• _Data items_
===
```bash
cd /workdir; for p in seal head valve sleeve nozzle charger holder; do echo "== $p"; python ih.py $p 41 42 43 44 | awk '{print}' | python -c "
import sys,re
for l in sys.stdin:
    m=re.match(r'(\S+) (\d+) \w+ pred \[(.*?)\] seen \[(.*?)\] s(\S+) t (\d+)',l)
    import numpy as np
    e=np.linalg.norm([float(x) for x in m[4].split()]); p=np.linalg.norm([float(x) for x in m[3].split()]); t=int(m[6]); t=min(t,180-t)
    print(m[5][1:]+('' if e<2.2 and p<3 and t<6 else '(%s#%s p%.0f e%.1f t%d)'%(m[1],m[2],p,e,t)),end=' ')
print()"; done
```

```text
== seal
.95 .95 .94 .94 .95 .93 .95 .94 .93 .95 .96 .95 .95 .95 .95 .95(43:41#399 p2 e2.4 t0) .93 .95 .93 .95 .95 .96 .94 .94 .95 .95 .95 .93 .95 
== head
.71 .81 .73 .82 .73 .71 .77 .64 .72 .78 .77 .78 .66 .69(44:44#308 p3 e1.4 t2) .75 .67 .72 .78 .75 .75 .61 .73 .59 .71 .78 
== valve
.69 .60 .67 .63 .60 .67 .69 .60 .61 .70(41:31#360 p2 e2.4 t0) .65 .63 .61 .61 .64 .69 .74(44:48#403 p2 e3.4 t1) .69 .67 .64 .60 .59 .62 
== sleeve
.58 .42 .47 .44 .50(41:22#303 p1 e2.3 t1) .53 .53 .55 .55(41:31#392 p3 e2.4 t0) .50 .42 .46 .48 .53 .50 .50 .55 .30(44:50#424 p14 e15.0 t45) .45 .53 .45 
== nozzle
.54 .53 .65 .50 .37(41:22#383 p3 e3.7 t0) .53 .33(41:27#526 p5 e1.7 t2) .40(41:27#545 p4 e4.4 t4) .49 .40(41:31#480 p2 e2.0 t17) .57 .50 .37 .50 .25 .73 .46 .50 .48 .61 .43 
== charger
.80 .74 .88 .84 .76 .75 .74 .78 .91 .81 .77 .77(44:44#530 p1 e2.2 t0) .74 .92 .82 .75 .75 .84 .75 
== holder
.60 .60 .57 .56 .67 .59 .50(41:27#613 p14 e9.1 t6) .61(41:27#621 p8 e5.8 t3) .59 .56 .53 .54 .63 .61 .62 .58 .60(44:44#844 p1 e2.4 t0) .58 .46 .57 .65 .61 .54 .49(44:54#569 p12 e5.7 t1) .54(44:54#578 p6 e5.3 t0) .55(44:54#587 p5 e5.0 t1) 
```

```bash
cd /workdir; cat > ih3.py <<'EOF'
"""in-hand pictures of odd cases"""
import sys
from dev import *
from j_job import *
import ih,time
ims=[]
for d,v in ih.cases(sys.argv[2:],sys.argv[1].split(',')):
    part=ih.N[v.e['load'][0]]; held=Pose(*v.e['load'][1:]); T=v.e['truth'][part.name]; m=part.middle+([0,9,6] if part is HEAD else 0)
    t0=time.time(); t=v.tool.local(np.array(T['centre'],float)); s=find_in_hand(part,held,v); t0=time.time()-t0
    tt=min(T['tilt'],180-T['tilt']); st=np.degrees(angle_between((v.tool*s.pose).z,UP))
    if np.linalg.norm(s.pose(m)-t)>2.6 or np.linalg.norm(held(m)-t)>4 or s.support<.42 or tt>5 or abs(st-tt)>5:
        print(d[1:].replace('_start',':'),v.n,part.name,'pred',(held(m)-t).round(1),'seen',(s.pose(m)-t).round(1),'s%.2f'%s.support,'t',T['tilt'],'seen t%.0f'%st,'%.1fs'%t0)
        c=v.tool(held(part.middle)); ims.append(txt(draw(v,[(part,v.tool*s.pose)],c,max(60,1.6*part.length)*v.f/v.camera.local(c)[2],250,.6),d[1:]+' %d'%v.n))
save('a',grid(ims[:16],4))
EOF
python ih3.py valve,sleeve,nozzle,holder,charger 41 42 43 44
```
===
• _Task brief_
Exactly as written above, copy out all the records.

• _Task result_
```bash
cd /workdir; for p in seal head valve sleeve nozzle charger holder; do echo "== $p"; python ih.py $p 41 42 43 44 | awk '{print}' | python -c "
import sys,re
for l in sys.stdin:
    m=re.match(r'(\S+) (\d+) \w+ pred \[(.*?)\] seen \[(.*?)\] s(\S+) t (\d+)',l)
    import numpy as np
    e=np.linalg.norm([float(x) for x in m[4].split()]); p=np.linalg.norm([float(x) for x in m[3].split()]); t=int(m[6]); t=min(t,180-t)
    print(m[5][1:]+('' if e<2.2 and p<3 and t<6 else '(%s#%s p%.0f e%.1f t%d)'%(m[1],m[2],p,e,t)),end=' ')
print()"; done
```

```text
== seal
.95 .95 .94 .94 .95 .93 .95 .94 .93 .95 .96 .95 .95 .95 .95 .95(43:41#399 p2 e2.4 t0) .93 .95 .93 .95 .95 .96 .94 .94 .95 .95 .95 .93 .95 
== head
.71 .81 .73 .82 .73 .71 .77 .64 .72 .78 .77 .78 .66 .69(44:44#308 p3 e1.4 t2) .75 .67 .72 .78 .75 .75 .61 .73 .59 .71 .78 
== valve
.69 .60 .67 .63 .60 .67 .69 .60 .61 .70(41:31#360 p2 e2.4 t0) .65 .63 .61 .61 .64 .69 .74(44:48#403 p2 e3.4 t1) .69 .67 .64 .60 .59 .62 
== sleeve
.58 .42 .47 .44 .50(41:22#303 p1 e2.3 t1) .53 .53 .55 .55(41:31#392 p3 e2.4 t0) .50 .42 .46 .48 .53 .50 .50 .55 .30(44:50#424 p14 e15.0 t45) .45 .53 .45 
== nozzle
.54 .53 .65 .50 .37(41:22#383 p3 e3.7 t0) .53 .33(41:27#526 p5 e1.7 t2) .40(41:27#545 p4 e4.4 t4) .49 .40(41:31#480 p2 e2.0 t17) .57 .50 .37 .50 .25 .73 .46 .50 .48 .61 .43 
== charger
.80 .74 .88 .84 .76 .75 .74 .78 .91 .81 .77 .77(44:44#530 p1 e2.2 t0) .74 .92 .82 .75 .75 .84 .75 
== holder
.60 .60 .57 .56 .67 .59 .50(41:27#613 p14 e9.1 t6) .61(41:27#621 p8 e5.8 t3) .59 .56 .53 .54 .63 .61 .62 .58 .60(44:44#844 p1 e2.4 t0) .58 .46 .57 .65 .61 .54 .49(44:54#569 p12 e5.7 t1) .54(44:54#578 p6 e5.3 t0) .55(44:54#587 p5 e5.0 t1) 
```

```bash
cd /workdir; cat > ih3.py <<'EOF'
"""in-hand pictures of odd cases"""
import sys
from dev import *
from j_job import *
import ih,time
ims=[]
for d,v in ih.cases(sys.argv[2:],sys.argv[1].split(',')):
    part=ih.N[v.e['load'][0]]; held=Pose(*v.e['load'][1:]); T=v.e['truth'][part.name]; m=part.middle+([0,9,6] if part is HEAD else 0)
    t0=time.time(); t=v.tool.local(np.array(T['centre'],float)); s=find_in_hand(part,held,v); t0=time.time()-t0
    tt=min(T['tilt'],180-T['tilt']); st=np.degrees(angle_between((v.tool*s.pose).z,UP))
    if np.linalg.norm(s.pose(m)-t)>2.6 or np.linalg.norm(held(m)-t)>4 or s.support<.42 or tt>5 or abs(st-tt)>5:
        print(d[1:].replace('_start',':'),v.n,part.name,'pred',(held(m)-t).round(1),'seen',(s.pose(m)-t).round(1),'s%.2f'%s.support,'t',T['tilt'],'seen t%.0f'%st,'%.1fs'%t0)
        c=v.tool(held(part.middle)); ims.append(txt(draw(v,[(part,v.tool*s.pose)],c,max(60,1.6*part.length)*v.f/v.camera.local(c)[2],250,.6),d[1:]+' %d'%v.n))
save('a',grid(ims[:16],4))
EOF
python ih3.py valve,sleeve,nozzle,holder,charger 41 42 43 44
```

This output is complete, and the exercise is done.